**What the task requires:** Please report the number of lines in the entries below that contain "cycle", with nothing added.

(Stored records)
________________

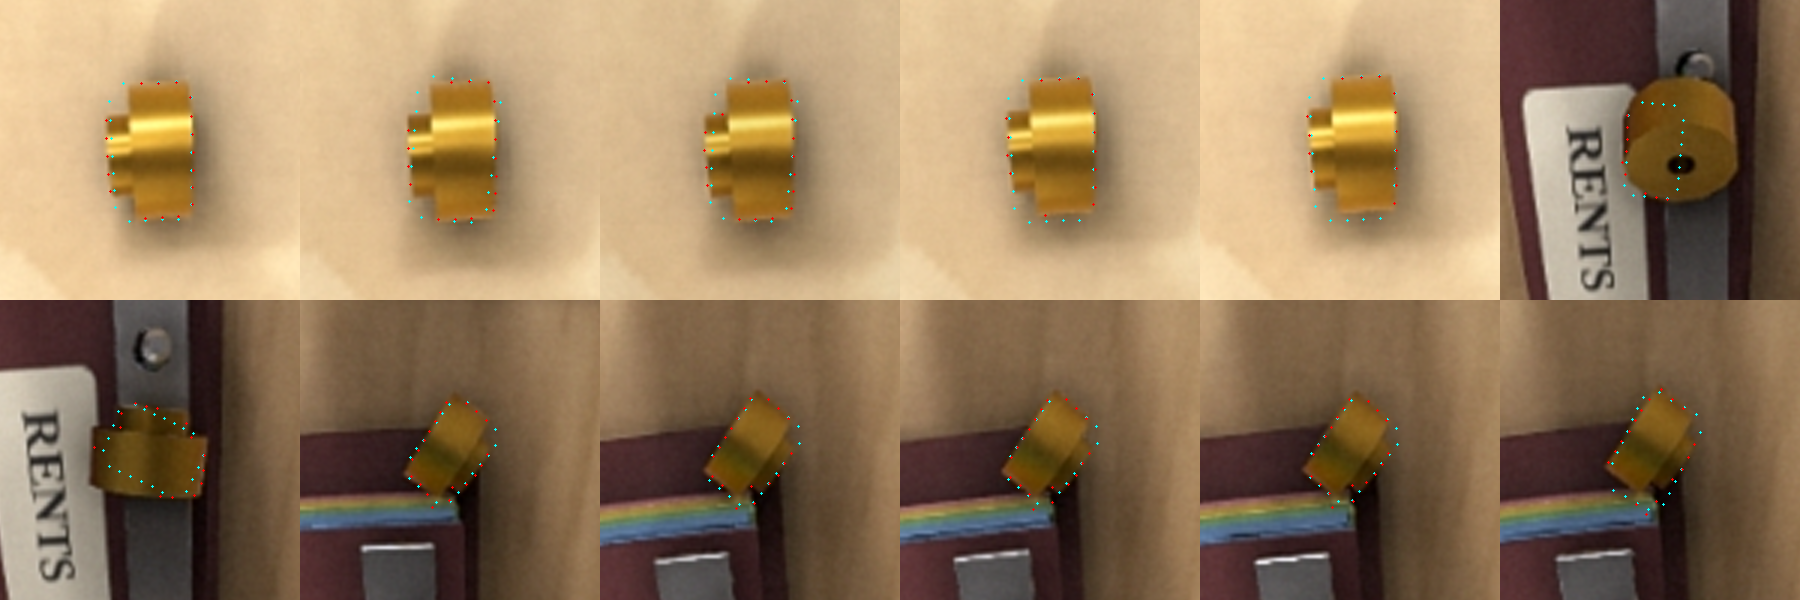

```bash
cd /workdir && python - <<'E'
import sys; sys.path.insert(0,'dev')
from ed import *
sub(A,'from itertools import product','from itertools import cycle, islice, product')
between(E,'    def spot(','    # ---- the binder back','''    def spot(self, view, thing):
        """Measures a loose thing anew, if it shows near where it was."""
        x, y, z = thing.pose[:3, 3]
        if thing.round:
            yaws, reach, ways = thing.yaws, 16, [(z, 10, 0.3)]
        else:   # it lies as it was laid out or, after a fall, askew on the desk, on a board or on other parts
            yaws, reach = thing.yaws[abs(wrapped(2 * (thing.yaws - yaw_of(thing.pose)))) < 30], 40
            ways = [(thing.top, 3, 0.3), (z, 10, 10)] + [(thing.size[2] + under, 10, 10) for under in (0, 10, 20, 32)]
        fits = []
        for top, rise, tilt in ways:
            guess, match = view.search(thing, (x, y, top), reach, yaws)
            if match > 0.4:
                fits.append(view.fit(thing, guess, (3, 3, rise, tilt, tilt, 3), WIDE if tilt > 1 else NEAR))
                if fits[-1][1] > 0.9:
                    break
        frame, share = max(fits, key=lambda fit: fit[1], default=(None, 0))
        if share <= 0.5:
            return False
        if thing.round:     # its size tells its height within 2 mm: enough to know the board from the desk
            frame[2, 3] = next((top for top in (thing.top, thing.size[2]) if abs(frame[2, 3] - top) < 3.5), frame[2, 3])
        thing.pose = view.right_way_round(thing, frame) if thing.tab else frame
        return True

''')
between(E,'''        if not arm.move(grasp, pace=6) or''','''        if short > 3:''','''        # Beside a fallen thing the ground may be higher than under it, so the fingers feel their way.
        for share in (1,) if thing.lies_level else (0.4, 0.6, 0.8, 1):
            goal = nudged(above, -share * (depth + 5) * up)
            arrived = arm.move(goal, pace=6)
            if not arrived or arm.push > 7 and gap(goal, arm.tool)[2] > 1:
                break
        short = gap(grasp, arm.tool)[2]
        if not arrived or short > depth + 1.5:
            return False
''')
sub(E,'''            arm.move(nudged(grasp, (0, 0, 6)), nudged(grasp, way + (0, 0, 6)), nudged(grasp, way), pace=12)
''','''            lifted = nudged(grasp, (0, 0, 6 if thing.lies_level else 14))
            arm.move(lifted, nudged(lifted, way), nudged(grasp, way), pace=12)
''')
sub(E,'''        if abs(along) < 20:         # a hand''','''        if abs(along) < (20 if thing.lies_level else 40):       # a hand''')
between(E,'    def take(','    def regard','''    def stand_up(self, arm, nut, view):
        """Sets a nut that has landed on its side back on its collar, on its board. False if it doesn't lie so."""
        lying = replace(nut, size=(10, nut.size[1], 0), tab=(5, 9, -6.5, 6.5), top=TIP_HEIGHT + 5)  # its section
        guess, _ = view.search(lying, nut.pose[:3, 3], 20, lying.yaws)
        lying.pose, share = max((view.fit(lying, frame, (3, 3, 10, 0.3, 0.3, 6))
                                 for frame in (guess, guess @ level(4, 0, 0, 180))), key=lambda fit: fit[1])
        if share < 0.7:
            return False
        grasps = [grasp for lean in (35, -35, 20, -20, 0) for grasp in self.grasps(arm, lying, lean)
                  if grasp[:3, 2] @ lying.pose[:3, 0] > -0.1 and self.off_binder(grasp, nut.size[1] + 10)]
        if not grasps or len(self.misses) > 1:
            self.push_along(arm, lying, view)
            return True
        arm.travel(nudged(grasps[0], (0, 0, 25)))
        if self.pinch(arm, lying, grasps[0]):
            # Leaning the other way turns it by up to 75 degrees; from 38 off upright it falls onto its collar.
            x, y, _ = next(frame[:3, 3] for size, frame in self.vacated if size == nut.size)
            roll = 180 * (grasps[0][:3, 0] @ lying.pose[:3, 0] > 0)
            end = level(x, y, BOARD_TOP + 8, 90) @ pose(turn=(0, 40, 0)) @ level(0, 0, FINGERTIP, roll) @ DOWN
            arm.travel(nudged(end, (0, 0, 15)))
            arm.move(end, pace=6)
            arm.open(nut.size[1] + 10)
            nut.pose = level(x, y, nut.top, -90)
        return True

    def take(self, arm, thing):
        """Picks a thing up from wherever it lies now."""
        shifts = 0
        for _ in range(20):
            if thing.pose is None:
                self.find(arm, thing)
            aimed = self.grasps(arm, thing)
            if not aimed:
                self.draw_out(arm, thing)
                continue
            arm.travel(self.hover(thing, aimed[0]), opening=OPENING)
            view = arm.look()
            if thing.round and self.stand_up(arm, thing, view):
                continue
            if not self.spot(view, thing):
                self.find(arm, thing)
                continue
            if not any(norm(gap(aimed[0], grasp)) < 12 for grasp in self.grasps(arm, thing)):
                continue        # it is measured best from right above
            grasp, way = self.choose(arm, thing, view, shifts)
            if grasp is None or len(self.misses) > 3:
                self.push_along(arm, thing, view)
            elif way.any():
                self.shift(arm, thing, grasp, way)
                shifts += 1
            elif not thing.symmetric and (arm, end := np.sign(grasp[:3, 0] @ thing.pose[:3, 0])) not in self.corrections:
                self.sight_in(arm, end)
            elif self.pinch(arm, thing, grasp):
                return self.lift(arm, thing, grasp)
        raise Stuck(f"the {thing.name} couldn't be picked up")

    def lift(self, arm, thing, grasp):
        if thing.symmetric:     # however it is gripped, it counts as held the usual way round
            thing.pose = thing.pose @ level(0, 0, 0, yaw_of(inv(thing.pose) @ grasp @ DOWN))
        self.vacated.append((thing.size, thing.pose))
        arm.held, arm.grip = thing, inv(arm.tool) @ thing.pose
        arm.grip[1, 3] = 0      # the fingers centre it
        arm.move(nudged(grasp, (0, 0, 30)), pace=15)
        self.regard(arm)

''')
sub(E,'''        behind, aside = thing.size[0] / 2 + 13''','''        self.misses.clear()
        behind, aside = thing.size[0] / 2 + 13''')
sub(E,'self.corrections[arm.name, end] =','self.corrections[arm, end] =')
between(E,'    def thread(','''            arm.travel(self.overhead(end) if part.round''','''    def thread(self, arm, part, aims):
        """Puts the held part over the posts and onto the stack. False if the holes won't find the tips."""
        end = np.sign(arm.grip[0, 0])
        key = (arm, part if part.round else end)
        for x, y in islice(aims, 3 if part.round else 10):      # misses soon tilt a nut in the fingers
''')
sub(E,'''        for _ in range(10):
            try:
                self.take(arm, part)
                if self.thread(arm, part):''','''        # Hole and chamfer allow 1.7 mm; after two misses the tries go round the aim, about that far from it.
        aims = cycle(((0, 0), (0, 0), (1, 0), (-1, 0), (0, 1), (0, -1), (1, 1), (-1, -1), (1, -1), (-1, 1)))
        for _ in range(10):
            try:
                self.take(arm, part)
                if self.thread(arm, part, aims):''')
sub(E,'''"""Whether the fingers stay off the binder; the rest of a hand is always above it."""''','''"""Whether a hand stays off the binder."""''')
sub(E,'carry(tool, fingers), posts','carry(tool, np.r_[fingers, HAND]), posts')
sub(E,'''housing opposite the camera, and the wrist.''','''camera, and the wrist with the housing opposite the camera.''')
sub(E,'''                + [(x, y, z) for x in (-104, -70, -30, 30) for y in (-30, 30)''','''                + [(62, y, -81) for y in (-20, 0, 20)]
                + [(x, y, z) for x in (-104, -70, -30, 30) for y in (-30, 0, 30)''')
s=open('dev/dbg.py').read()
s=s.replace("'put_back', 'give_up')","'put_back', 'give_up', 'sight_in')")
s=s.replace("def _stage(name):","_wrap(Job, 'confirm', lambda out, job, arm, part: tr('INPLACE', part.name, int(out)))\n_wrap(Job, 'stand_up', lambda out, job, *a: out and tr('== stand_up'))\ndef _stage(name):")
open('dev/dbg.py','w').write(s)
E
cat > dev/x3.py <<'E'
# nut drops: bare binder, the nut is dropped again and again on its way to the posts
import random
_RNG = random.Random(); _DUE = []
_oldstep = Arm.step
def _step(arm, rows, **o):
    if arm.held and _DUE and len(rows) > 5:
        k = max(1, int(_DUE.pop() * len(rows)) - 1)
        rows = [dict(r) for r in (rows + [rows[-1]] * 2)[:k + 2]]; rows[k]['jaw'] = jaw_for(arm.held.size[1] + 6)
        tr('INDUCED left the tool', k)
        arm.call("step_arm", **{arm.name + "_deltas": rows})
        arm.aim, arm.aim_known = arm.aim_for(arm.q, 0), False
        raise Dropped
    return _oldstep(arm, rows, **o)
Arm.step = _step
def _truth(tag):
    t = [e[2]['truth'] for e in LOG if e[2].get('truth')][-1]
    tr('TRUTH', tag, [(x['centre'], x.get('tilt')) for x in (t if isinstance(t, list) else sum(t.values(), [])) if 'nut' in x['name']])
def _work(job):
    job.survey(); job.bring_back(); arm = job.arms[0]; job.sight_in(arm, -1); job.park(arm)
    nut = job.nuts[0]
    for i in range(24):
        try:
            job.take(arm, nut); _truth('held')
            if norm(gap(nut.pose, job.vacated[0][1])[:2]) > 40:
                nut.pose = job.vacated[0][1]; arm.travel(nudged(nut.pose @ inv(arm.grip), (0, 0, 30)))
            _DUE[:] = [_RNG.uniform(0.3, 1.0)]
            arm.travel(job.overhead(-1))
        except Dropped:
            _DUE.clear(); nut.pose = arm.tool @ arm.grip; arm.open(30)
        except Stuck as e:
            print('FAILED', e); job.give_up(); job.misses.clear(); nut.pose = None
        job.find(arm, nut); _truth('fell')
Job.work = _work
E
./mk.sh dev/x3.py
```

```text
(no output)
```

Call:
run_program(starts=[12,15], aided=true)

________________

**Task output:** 2